Información sobre pedidos
| Nombre del producto | Número de catálogo | UNIDAD | Precio | CANTIDAD | Favoritos | |
Plásmido Doble Nickase (m) Rent1 | sc-422649-NIC | 20 µg | $410.00 | |||
Plásmido Doble Nickase (m2) Rent1 | sc-422649-NIC-2 | 20 µg | $410.00 |
Upf1 (Rent1) de ratón codifica una helicasa de ARN dependiente de ATP que es central para la degradación de ARNm mediada por codones sin sentido (NMD), una vía conservada de vigilancia del ARN que reconoce codones de terminación prematuros y promueve la degradación de transcritos aberrantes. UPF1 se coordina con factores de terminación de la traducción y proteínas SMG para desencadenar la remodelación de los mRNP, la degradación del ARN y la regulación del control de calidad del transcriptoma. Más allá de la NMD canónica, UPF1 contribuye al recambio de ARNm, a las respuestas al estrés de replicación y a la estabilidad genómica mediante interacciones con redes de procesamiento de ARN y de respuesta al daño en el ADN. La actividad desregulada de UPF1 se ha vinculado con cambios en la proteostasis y en la señalización de estrés en modelos de disfunción del neurodesarrollo, biología del cáncer y regulación inflamatoria, lo que respalda su uso en estudios mecanísticos centrados en vías.

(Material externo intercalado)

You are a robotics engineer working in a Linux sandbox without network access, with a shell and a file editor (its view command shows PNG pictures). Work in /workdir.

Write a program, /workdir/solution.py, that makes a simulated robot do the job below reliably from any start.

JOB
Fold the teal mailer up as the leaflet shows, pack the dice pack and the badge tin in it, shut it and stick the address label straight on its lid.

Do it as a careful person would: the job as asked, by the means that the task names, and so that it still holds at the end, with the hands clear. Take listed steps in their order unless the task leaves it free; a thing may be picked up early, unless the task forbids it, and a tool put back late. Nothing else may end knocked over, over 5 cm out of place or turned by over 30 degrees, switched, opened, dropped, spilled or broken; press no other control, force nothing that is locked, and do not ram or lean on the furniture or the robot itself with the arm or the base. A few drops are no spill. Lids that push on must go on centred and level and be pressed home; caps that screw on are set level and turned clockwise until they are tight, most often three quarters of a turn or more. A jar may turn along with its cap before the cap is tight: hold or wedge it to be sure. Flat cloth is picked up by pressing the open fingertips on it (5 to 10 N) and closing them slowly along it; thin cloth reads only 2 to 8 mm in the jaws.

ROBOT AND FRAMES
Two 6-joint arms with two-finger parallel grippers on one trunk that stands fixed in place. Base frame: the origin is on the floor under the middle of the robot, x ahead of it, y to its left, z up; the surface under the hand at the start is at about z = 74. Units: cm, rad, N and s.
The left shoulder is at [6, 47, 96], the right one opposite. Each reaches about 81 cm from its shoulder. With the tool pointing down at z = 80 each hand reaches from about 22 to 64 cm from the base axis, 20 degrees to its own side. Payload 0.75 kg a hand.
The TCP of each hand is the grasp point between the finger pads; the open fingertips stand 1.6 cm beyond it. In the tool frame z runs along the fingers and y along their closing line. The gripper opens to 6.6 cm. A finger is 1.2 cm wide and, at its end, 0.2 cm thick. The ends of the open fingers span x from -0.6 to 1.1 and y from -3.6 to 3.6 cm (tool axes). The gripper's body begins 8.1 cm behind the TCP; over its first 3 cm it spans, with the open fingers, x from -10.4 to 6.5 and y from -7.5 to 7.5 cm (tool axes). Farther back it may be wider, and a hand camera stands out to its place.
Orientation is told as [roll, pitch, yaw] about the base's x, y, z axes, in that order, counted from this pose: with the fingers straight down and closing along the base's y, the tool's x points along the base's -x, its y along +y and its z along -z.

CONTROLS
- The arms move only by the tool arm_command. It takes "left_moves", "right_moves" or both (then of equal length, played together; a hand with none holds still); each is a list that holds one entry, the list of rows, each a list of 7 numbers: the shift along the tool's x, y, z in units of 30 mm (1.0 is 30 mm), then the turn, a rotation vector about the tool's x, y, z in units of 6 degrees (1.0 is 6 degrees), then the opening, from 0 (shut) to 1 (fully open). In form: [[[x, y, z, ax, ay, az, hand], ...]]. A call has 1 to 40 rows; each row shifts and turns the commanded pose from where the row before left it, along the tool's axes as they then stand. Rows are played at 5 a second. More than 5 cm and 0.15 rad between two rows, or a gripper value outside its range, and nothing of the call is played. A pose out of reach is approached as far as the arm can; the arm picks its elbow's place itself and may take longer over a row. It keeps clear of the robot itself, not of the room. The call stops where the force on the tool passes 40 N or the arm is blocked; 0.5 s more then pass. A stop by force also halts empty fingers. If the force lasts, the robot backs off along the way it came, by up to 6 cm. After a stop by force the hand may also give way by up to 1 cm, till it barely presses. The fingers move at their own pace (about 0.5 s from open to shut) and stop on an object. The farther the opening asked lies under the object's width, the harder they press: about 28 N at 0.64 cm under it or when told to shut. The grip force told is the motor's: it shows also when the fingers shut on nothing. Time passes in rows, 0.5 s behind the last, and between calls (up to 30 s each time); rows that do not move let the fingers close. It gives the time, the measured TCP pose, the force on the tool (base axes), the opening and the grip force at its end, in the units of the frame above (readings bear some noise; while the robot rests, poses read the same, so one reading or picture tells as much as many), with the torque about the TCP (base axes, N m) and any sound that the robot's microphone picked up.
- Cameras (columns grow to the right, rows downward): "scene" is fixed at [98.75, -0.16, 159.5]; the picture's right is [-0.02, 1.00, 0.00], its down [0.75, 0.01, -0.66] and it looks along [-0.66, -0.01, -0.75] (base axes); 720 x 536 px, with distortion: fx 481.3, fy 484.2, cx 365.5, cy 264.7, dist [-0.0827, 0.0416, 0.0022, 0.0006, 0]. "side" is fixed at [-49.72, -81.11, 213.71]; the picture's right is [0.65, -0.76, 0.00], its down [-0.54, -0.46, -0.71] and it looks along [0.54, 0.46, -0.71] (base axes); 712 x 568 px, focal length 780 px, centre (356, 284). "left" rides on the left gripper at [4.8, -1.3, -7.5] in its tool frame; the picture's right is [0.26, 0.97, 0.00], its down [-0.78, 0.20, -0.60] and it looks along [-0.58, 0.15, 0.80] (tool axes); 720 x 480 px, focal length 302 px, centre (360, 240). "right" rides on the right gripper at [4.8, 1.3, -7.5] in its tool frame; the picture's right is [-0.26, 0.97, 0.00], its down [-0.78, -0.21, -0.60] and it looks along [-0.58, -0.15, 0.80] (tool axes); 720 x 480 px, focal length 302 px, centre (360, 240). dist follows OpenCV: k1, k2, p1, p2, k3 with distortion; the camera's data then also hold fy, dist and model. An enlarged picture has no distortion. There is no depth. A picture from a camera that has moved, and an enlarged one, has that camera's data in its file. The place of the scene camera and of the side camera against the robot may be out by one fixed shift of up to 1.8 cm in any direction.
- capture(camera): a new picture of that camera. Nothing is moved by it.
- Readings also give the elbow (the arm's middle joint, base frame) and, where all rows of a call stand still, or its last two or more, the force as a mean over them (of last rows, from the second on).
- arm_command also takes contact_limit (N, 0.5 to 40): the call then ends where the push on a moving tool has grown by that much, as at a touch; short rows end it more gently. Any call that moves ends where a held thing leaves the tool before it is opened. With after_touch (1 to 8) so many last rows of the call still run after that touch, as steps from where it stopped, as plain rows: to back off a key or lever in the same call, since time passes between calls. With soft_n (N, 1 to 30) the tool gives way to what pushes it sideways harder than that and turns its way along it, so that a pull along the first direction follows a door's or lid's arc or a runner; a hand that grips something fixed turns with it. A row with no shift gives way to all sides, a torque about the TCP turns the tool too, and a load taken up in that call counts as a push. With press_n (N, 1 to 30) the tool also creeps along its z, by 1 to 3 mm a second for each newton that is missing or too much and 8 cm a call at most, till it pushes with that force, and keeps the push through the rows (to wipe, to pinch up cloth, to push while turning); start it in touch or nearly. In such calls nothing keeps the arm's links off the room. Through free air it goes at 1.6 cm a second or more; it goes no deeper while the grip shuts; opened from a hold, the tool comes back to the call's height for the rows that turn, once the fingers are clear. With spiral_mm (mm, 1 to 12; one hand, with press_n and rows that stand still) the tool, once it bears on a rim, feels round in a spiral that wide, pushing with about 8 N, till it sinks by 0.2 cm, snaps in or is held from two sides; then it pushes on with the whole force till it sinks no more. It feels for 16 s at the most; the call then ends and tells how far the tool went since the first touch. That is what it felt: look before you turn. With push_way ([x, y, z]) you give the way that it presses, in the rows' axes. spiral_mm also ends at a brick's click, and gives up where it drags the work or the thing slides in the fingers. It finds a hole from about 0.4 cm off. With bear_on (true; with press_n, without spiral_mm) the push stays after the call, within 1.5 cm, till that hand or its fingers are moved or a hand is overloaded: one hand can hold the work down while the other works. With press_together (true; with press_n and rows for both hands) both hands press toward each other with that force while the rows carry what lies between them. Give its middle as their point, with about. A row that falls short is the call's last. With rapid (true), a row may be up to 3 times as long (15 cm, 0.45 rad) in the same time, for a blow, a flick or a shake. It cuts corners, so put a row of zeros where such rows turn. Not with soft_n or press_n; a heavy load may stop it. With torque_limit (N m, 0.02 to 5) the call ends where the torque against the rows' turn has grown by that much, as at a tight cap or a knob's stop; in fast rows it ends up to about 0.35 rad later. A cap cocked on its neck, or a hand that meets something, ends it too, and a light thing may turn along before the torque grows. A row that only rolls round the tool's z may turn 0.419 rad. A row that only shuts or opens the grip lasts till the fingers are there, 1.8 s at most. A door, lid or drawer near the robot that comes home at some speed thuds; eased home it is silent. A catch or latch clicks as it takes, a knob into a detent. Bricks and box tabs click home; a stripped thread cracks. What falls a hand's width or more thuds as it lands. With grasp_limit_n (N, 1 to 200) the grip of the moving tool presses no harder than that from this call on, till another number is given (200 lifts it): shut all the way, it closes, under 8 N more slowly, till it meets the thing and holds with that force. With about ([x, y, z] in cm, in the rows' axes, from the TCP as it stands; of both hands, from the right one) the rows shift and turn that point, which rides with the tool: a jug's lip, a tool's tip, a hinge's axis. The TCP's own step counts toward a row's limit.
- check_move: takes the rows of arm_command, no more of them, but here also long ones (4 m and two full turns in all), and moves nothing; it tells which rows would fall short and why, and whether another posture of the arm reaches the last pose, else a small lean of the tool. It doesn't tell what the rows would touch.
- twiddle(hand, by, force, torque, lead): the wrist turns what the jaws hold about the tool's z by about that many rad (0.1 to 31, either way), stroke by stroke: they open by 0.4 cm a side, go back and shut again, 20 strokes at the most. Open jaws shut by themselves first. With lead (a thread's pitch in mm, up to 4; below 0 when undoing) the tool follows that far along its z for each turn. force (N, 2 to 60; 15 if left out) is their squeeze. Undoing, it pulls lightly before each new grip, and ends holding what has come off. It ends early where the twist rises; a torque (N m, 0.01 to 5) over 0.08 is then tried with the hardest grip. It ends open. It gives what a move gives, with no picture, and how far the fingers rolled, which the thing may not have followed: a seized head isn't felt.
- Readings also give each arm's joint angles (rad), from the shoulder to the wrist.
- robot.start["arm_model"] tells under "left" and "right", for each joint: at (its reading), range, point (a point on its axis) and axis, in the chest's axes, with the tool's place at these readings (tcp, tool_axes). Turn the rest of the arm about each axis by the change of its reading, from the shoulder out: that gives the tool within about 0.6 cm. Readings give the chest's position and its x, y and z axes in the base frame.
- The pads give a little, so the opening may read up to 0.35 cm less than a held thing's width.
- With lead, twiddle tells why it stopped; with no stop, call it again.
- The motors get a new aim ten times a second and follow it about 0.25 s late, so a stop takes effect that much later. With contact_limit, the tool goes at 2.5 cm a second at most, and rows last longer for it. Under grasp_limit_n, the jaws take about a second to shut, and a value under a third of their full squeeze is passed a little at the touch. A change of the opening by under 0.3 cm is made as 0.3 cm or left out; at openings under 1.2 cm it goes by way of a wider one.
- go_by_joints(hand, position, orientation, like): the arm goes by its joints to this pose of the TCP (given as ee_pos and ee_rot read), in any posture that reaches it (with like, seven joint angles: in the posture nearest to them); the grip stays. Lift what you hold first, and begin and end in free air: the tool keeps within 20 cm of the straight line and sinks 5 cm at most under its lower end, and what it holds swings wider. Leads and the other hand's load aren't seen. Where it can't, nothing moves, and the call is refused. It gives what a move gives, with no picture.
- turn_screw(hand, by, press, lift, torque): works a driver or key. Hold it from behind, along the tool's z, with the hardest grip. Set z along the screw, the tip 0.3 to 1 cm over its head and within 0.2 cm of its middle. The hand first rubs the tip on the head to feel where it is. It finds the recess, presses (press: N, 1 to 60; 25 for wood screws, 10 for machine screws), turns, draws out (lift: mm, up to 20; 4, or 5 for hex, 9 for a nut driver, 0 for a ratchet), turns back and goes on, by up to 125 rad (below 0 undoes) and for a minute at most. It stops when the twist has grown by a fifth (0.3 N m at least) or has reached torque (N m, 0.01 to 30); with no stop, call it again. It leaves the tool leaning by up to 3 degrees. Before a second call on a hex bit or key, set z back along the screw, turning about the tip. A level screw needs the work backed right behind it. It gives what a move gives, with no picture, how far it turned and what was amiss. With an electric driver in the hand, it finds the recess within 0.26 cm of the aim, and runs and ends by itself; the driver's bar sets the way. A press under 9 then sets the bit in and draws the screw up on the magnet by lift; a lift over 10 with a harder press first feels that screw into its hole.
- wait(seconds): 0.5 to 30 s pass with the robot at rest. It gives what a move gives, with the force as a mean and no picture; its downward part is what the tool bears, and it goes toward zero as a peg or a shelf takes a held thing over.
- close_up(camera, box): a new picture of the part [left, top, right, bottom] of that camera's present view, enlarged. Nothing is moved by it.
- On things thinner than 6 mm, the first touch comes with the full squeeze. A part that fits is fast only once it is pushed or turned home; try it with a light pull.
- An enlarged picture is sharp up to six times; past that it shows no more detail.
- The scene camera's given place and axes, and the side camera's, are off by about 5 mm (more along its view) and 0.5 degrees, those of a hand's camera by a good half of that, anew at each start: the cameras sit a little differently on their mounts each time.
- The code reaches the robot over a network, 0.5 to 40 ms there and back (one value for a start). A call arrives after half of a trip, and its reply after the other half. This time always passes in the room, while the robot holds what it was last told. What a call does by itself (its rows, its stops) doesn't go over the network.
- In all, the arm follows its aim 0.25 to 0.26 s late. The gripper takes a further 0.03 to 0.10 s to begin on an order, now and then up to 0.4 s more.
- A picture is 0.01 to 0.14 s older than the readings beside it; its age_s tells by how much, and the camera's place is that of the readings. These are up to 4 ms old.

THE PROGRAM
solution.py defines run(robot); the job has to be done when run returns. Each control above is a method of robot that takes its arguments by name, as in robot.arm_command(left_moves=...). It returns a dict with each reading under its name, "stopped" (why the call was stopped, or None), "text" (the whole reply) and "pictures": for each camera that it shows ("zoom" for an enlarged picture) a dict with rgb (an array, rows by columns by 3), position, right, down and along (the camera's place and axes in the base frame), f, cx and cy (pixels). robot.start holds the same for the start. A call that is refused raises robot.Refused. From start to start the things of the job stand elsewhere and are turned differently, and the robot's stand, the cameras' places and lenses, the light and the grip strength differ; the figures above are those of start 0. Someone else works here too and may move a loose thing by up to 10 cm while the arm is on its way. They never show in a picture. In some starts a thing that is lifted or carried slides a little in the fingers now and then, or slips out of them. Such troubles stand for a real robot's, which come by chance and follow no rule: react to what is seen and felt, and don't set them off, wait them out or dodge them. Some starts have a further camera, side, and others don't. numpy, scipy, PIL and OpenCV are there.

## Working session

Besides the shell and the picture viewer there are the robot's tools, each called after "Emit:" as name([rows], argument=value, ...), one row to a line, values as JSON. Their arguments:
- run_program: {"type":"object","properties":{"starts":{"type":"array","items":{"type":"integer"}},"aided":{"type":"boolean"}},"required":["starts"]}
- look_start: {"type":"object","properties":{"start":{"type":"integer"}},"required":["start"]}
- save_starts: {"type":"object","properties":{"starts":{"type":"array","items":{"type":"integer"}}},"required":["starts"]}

Rent1 El plásmido de doble nicasa (m) consiste en un par de plásmidos emparejados diseñados para la edición de alta especificidad del locus Upf1 en líneas celulares mouse. Cada plásmido expresa una nicasa Cas9 D10A y un ARN guía específico (sgRNA) dirigido a cadenas de ADN opuestas dentro de Upf1. Cuando se dirigen a sitios adyacentes en cadenas de ADN opuestas, las dos nicasas generan cortes en cadena simple desplazados que, juntos, producen una rotura de doble cadena escalonada, lo que requiere una actividad coordinada sobre el objetivo por parte de ambas guías. La rotura de ADN resultante se resuelve mediante vías de reparación celular endógenas, más comúnmente a través de la unión de extremos no homólogos (NHEJ), lo que da lugar a inserciones o deleciones que alteran la función de Upf1. Al requerir la participación de dos ARN guía en el locus diana, el enfoque de doble corte mejora la especificidad de la edición y proporciona una estrategia CRISPR complementaria para aplicaciones en las que se desea un control adicional sobre la precisión de la orientación.
Para facilitar la identificación eficiente de las células editadas, un plásmido codifica GFP para la visualización fluorescente de las poblaciones transfectadas, mientras que el plásmido complementario lleva un gen de resistencia a la puromicina para la selección con antibióticos. En conjunto, estas características facilitan el enriquecimiento eficiente de las poblaciones cotransfectadas y simplifican la validación de los clones con Upf1 alterado.
Sólo para uso en investigación. No destinado a uso diagnóstico o terapéutico.